Lying, threatening, stonewalling, crying, sarcasm, shouting, silence, accusing, taking offense: tough talks can present an arsenal of thwarting ploys. (Just because you're trying to move beyond the combat mentality doesn't mean your counterpart is.) But you also have an array of potential responses, ranging from passive to aggressive. Again, the most effective is to move to the middle: disarm the ploy by addressing it. For instance, if your counterpart has stopped responding to you, you can simply say, "I don't know how to interpret your silence."

Everyone has a weak spot. And when someone finds ours – whether inadvertently, with a stray arrow, or because he is hoping to hurt us – it becomes even harder to stay out of the combat mentality. Maybe yours is tied to your job – you feel like your department doesn't get the respect it deserves. Or maybe it's more personal. But whatever it is, take the time to learn what hooks you. Just knowing where you're vulnerable will help you stay in control when someone pokes you there.

If we're sure a conversation is going to be tough, it's instinctive to rehearse what we'll say. But a difficult conversation is not a performance, with an actor and an audience. Once you've started the discussion, your counterpart could react in any number of ways – and having a "script" in mind will hamper your ability to listen effectively and react accordingly. Instead, prepare by asking yourself: 1. What is the problem? 2. What would my counterpart say the problem is? 3. What's my preferred outcome? 4. What's my preferred working relationship with my counterpart? You can also ask the other person to do the same in advance of your meeting.

Optimists tend to assume that every disagreement is just a misunderstanding between two well-intentioned people; pessimists may feel that differences of opinion are actually ill-intentioned attacks. In the fog of a hard talk, we tend to forget that we don't have access to anyone's intentions but our own. Remember that you and your counterpart are both dealing with this ambiguity. If you get stuck, a handy phrase to remember is, "I'm realizing as we talk that I don't fully understand how you see this problem." Admitting what you don't know can be a powerful way to get a conversation back on track.

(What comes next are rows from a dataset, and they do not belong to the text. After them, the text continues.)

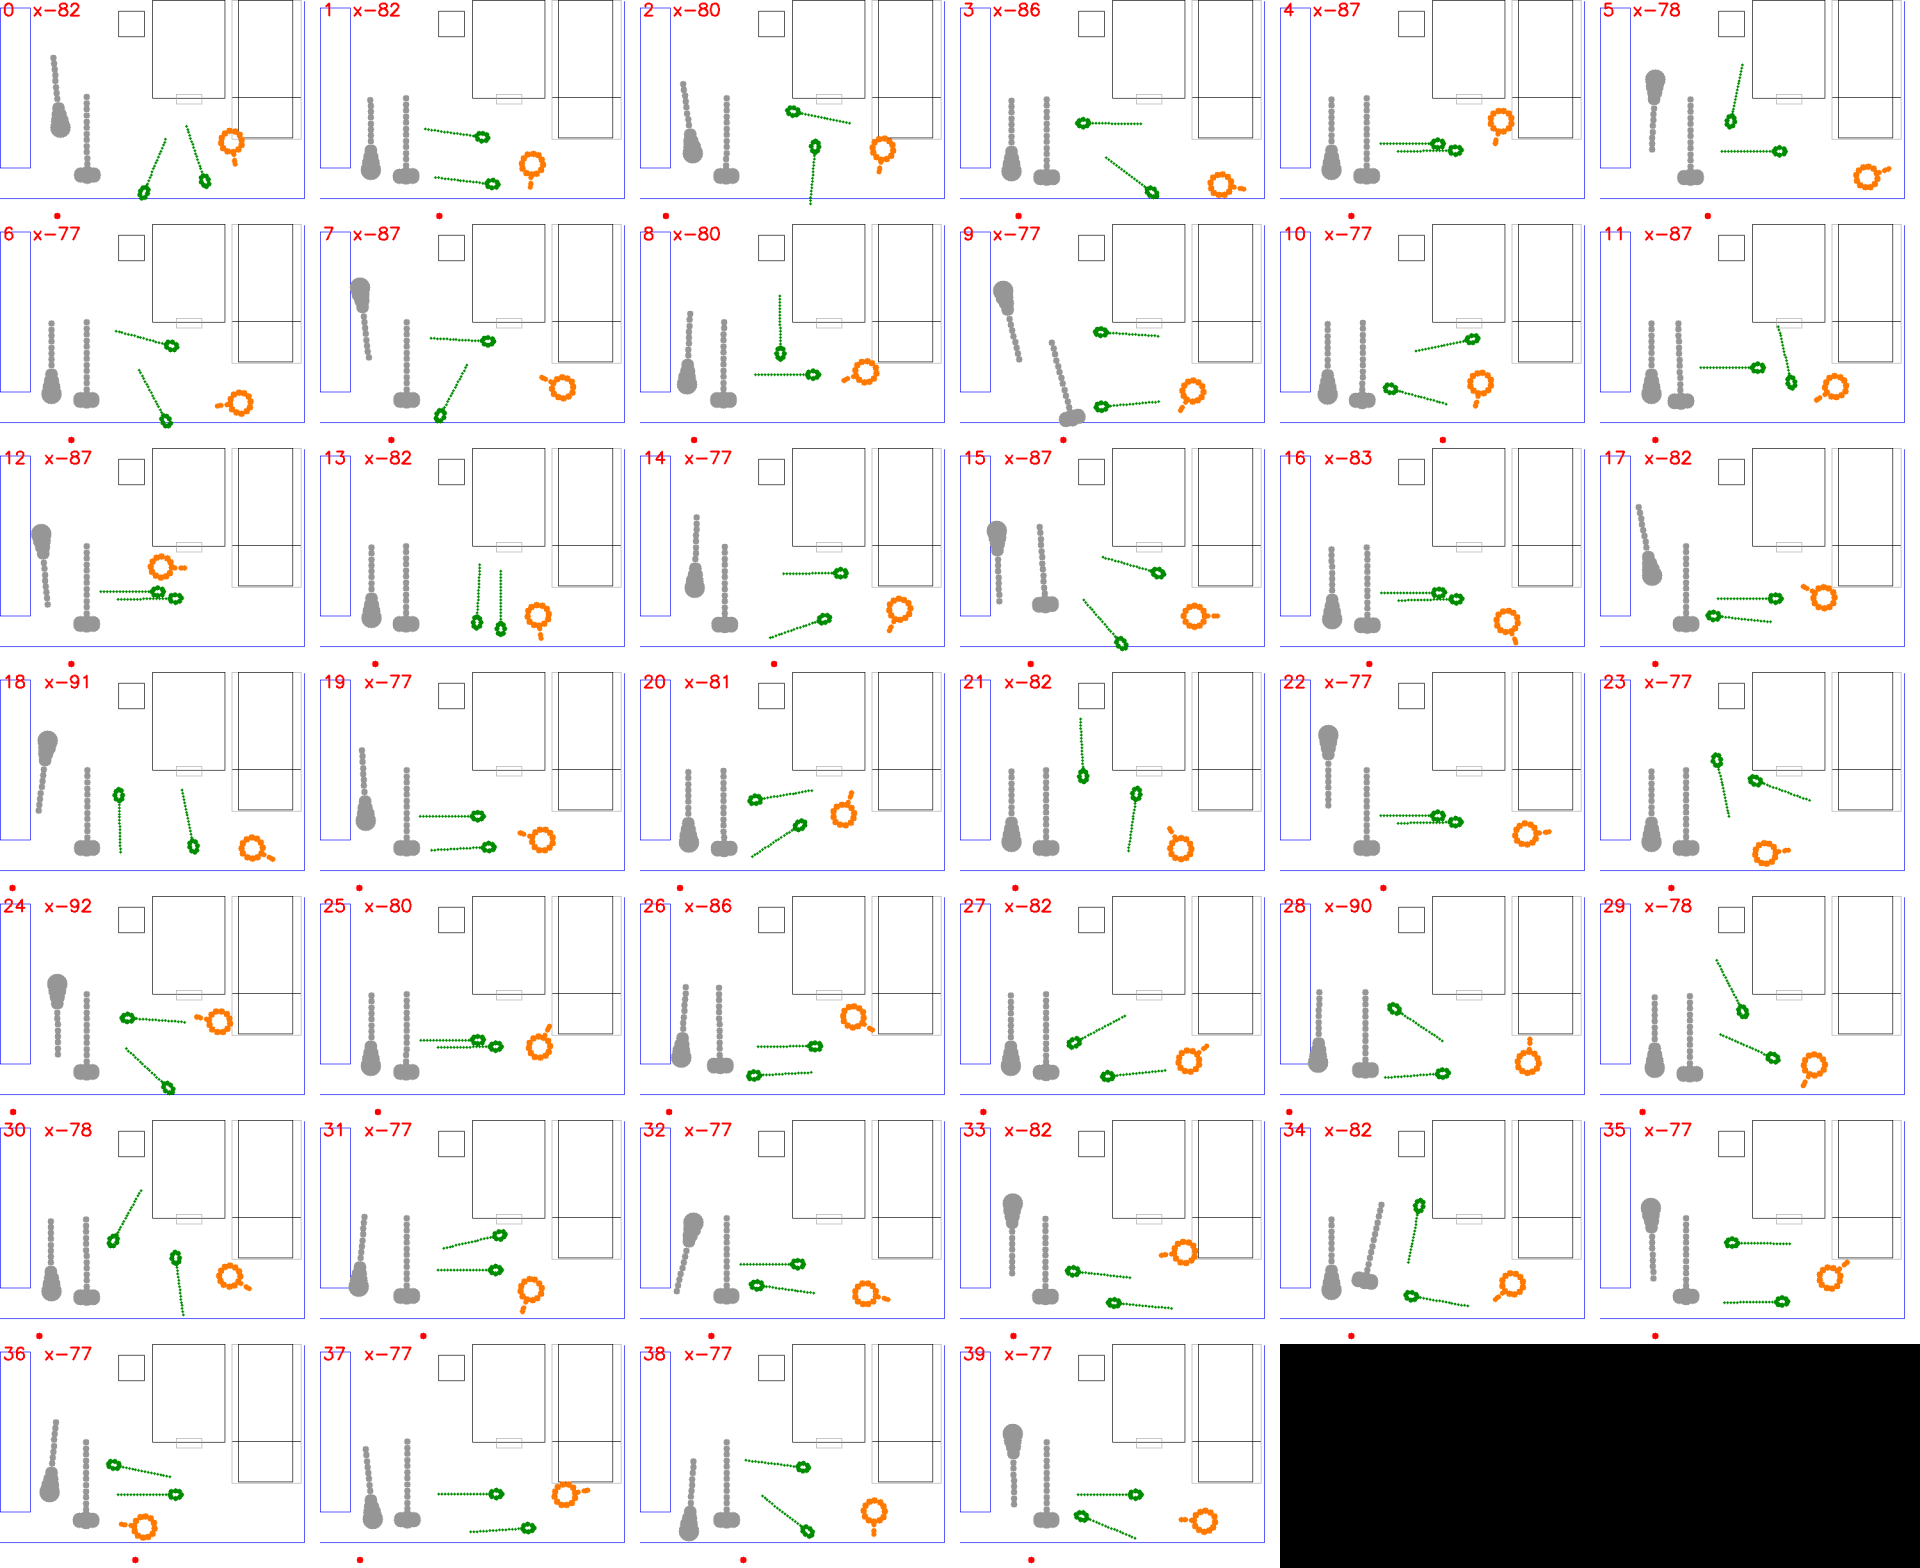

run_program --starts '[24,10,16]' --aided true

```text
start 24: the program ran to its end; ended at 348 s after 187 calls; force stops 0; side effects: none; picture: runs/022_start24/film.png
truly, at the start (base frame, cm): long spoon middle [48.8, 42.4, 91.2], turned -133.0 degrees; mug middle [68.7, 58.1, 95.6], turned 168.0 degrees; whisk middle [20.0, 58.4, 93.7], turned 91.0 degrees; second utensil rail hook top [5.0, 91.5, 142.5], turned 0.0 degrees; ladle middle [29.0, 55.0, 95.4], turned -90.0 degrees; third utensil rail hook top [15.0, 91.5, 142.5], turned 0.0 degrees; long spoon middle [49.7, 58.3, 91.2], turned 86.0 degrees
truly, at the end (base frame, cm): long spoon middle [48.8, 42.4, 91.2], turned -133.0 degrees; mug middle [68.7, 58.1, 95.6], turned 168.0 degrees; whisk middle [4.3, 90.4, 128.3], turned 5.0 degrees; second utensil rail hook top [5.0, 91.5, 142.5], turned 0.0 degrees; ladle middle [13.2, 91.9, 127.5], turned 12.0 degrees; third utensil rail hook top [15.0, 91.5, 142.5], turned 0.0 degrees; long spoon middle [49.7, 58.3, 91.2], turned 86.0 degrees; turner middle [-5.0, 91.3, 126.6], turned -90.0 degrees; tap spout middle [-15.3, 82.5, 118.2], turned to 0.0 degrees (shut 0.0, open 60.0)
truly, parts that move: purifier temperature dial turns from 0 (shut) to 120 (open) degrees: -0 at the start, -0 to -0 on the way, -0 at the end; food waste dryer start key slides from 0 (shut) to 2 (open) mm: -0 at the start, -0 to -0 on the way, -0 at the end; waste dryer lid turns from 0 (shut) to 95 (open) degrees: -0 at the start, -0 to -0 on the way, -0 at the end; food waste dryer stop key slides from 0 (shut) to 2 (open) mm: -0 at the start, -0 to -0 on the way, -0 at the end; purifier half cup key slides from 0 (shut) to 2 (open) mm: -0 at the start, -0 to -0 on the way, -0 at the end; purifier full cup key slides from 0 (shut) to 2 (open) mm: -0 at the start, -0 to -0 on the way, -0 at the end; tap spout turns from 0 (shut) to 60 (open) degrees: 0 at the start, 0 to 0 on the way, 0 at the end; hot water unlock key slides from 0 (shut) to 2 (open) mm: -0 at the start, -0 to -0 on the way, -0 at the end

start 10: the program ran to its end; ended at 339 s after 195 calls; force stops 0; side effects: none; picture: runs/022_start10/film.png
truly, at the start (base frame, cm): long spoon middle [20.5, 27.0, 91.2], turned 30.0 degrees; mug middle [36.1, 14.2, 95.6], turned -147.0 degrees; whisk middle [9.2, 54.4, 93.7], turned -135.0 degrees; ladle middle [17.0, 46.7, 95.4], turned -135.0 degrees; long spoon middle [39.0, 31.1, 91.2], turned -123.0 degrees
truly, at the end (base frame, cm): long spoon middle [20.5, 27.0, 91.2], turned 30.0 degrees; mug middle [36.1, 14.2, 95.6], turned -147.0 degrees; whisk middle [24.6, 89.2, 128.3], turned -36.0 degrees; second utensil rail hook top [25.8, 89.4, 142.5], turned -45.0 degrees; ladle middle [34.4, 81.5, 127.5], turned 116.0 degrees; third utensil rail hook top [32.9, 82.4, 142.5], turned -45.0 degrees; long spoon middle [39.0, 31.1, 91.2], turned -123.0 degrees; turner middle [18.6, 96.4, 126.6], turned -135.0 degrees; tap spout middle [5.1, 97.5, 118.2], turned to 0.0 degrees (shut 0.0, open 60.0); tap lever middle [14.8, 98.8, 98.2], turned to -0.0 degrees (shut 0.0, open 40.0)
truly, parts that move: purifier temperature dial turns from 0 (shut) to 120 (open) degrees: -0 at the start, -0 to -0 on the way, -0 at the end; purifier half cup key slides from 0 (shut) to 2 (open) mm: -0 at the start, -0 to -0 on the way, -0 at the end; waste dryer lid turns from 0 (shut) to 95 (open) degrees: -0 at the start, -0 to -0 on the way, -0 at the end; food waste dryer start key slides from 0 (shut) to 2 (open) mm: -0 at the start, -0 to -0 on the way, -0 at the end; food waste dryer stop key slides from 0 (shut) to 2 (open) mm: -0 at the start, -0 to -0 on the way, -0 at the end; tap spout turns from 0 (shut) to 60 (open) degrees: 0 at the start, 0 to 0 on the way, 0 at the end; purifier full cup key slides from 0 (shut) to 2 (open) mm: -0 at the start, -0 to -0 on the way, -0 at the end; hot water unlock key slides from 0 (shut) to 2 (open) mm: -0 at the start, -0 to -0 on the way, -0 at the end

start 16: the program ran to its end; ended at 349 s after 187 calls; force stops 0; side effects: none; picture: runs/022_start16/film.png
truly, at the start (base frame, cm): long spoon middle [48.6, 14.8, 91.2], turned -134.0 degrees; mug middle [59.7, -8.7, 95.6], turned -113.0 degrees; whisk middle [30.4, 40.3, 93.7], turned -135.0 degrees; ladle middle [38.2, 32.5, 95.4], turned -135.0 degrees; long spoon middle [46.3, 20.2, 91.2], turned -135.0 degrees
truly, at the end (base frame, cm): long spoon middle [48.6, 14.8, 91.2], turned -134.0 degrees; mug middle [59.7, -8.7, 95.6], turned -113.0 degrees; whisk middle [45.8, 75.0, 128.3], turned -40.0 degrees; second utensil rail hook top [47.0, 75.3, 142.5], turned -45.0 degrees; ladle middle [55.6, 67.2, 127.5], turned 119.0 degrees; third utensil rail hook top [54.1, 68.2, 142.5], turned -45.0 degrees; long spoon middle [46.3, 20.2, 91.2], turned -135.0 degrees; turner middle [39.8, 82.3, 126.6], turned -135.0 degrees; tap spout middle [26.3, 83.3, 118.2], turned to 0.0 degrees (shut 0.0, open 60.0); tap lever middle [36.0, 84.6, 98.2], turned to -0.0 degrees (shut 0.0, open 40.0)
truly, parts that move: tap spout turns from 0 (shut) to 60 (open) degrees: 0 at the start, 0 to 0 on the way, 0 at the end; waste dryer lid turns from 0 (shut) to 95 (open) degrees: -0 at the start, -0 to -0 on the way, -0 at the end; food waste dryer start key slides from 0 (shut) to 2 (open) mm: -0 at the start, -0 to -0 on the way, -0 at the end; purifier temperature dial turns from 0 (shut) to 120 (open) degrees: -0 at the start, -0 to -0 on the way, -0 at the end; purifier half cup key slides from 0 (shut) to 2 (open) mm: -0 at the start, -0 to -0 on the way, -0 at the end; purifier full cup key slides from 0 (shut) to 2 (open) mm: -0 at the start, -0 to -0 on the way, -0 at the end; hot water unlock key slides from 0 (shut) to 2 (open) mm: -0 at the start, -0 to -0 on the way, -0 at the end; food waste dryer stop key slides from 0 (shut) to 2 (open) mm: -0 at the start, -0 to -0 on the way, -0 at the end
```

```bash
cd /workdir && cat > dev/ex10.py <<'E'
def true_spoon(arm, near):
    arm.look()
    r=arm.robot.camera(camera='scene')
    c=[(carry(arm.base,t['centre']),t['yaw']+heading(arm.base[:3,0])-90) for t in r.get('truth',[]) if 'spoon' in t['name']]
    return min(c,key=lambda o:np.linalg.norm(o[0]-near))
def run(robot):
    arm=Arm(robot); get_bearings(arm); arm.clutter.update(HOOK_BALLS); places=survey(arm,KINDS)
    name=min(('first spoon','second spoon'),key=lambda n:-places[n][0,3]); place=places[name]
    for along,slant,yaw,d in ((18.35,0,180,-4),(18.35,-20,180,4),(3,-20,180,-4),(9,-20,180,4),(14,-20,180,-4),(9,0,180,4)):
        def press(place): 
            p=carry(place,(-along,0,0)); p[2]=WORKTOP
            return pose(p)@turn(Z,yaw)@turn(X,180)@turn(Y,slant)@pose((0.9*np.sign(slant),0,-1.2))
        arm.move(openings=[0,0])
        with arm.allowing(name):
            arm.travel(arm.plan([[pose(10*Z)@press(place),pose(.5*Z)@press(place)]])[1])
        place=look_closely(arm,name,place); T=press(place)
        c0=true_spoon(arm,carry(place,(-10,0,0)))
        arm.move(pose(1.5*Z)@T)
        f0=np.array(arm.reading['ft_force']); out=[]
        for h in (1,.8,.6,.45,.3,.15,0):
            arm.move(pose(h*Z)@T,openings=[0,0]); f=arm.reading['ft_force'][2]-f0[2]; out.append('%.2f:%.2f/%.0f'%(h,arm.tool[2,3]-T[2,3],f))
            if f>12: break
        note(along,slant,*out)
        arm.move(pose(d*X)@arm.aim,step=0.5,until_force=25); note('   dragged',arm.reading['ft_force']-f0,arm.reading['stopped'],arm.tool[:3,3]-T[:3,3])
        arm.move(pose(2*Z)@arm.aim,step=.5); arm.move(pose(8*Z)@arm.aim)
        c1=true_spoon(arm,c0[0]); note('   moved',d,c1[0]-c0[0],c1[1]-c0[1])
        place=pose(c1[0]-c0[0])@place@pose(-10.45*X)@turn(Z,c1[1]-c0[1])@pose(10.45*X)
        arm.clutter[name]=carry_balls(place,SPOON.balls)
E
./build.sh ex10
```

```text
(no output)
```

The key in any tough talk is to always keep sight of the goal. Help prevent this by going into conversations with a clear, realistic preferred outcome; the knowledge of how you want your working relationship with your counterpart to be; and having done some careful thinking about any obstacles that could interfere with either. (Remember, "winning" is not a realistic outcome, since your counterpart is unlikely to accept an outcome of "losing.") If you've done the exercise described in Slide 7, this should be easier. And you'll be less likely to get thrown off course by either thwarting ploys or your own emotions.Slide 7

When we're caught off-guard, we're more likely to fall back into old, ineffective habits like the combat mentality. If you're not the one initiating the tough conversation, or if a problem erupts out of nowhere, stick to these basics: keep your content clear, keep your tone neutral, and keep your phrasing temperate. When disagreements flare, you'll be more likely to navigate to a productive outcome – and emerge with your reputation intact.